Kurucuların tarih ve diğer konulardaki bilgilerinin sınırlılığı, siyasal İslam hareketleri içindeki takipçilerini kurtulamadıkları bir bilgisizlik çıkmazın içine soktu. Kendilerini geçmişe dayanan ve seçici bir kültürel yapıya hapsettiler. Dini, bir ideoloji olarak kullanma temelinde kendi içlerinde ve diğer gruplar ile rekabet etmeye başladılar. Öyle ki bazı yapıları –Körfez’de olduğu gibi- adetleri ve sosyal gelenekleri dine katarak kendisini dinin özünden gibi gösterdiler. Aynı zamanda kendilerine karşı çıkanlara, onları değersizleştiren düşmanca ve aşağılayıcı adlar verdiler.
Bu hareketlerin ajandalarında ulusal devlet ile ilişkisi olan hiçbir kalkınmacı düşünce yer almamıştır çünkü onlar enternasyonalisttirler. Yoksulluğu ortadan kaldırmak ya da vatandaşların yaşam standartlarını yükseltmek veya yolsuzlukla mücadele ile igili hiçbir planları yoktur. Vatandaşlıkta eşitlik ve ortaklık inancı dışında onlara göre bunların hepsini çözecek olan ilahi güçtür. Onların uygulamaları, İslami toplumlar dâhil dünya halklarının ve toplumlarının modern ulusal devlet temelinde benimsedikleri modern sosyal sözleşme öncesine kadar gitmektedir.
Sudan Ulusal Kurtuluş Hareketinden ve kapalı kapılar ardında düzenlenen konferanslardan geride kalan kayıtlardan ortaya çıkan sonuç; din olarak İslam ile bazı Müslümanların İslam olarak sundukları kural dışı ve anormal içtihatların birbirine karışmış olduğudur. Bu karışım, İslamofobi olarak bilinen ve İslam’ı hedef alan tüm bu olumsuz uluslararası gürültünün nedenidir. İslamofobi, tek boyutlu ve kalın kafalı, sınırlı düşüncelerini İslam’ın medeni öğretileri sayan söz konusu siyasi grupların zehirli düşünsel karışımlarının doğrudan bir sonucudur. Kendisini yorumlayıp eleştirerek bu karışımla yüzleşmeden, bazı Müslümanlar –İslam değil- medeniyet sürecinin dışında kalmaya ve birçok yerden gelen olumsuz eleştiri oklarının hedef tahtası olmaya devam edecekler.

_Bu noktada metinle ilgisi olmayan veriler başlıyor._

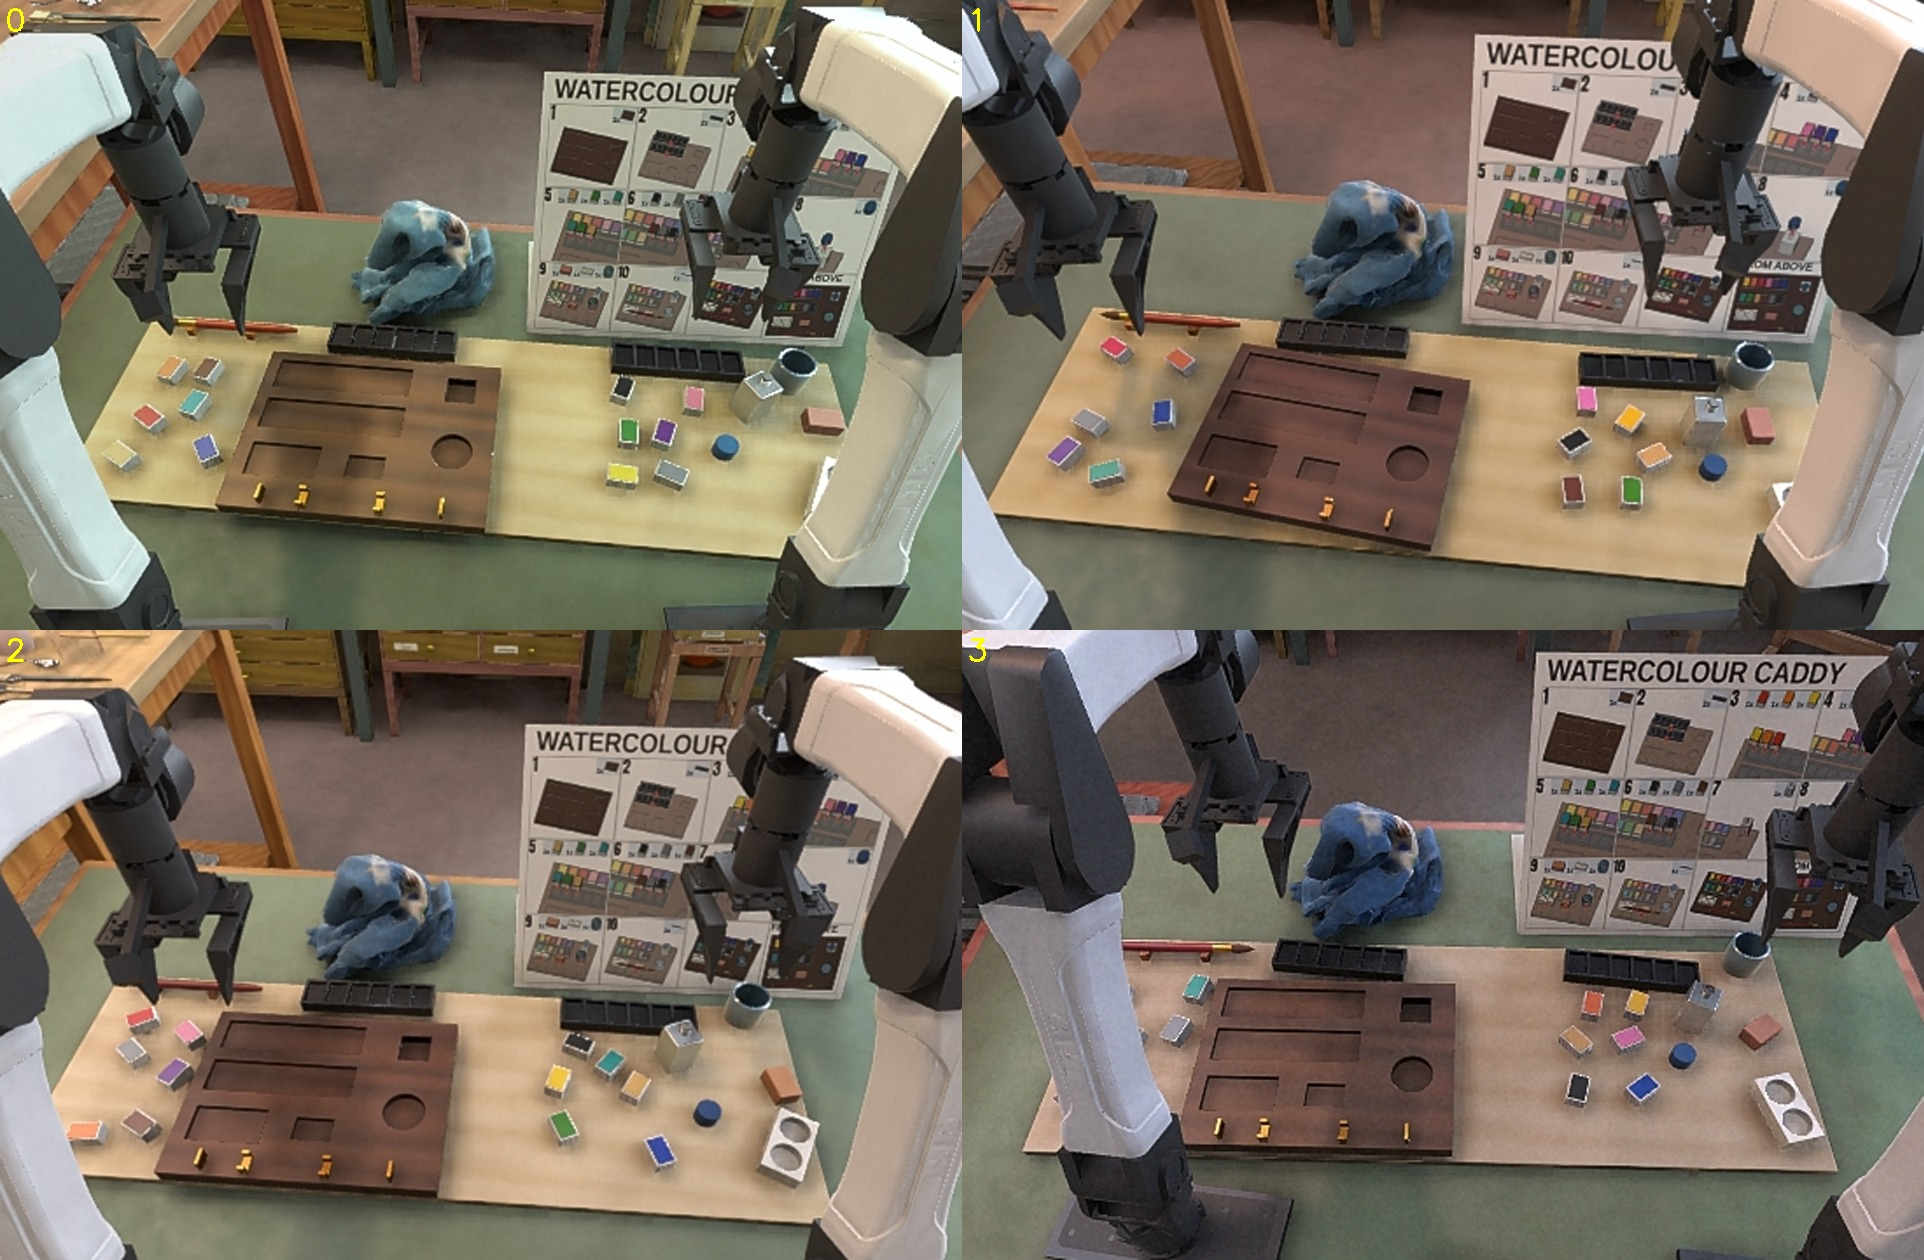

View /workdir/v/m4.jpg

Son olarak; son on yılda öne çıkan davetçilerin düşüncelerinin taşıdığı ve bugün ardı ardına ortaya çıkan çelişki ve karşıtlıklar, İslami fikir olarak adlandırdıkları şeyin olumsuz kullanımına en iyi kanıttır. Sorun, sadece onların yanılmış olmaları değildir. Daha vahim olan, başkalarını da yanıltmış olmalarıdır.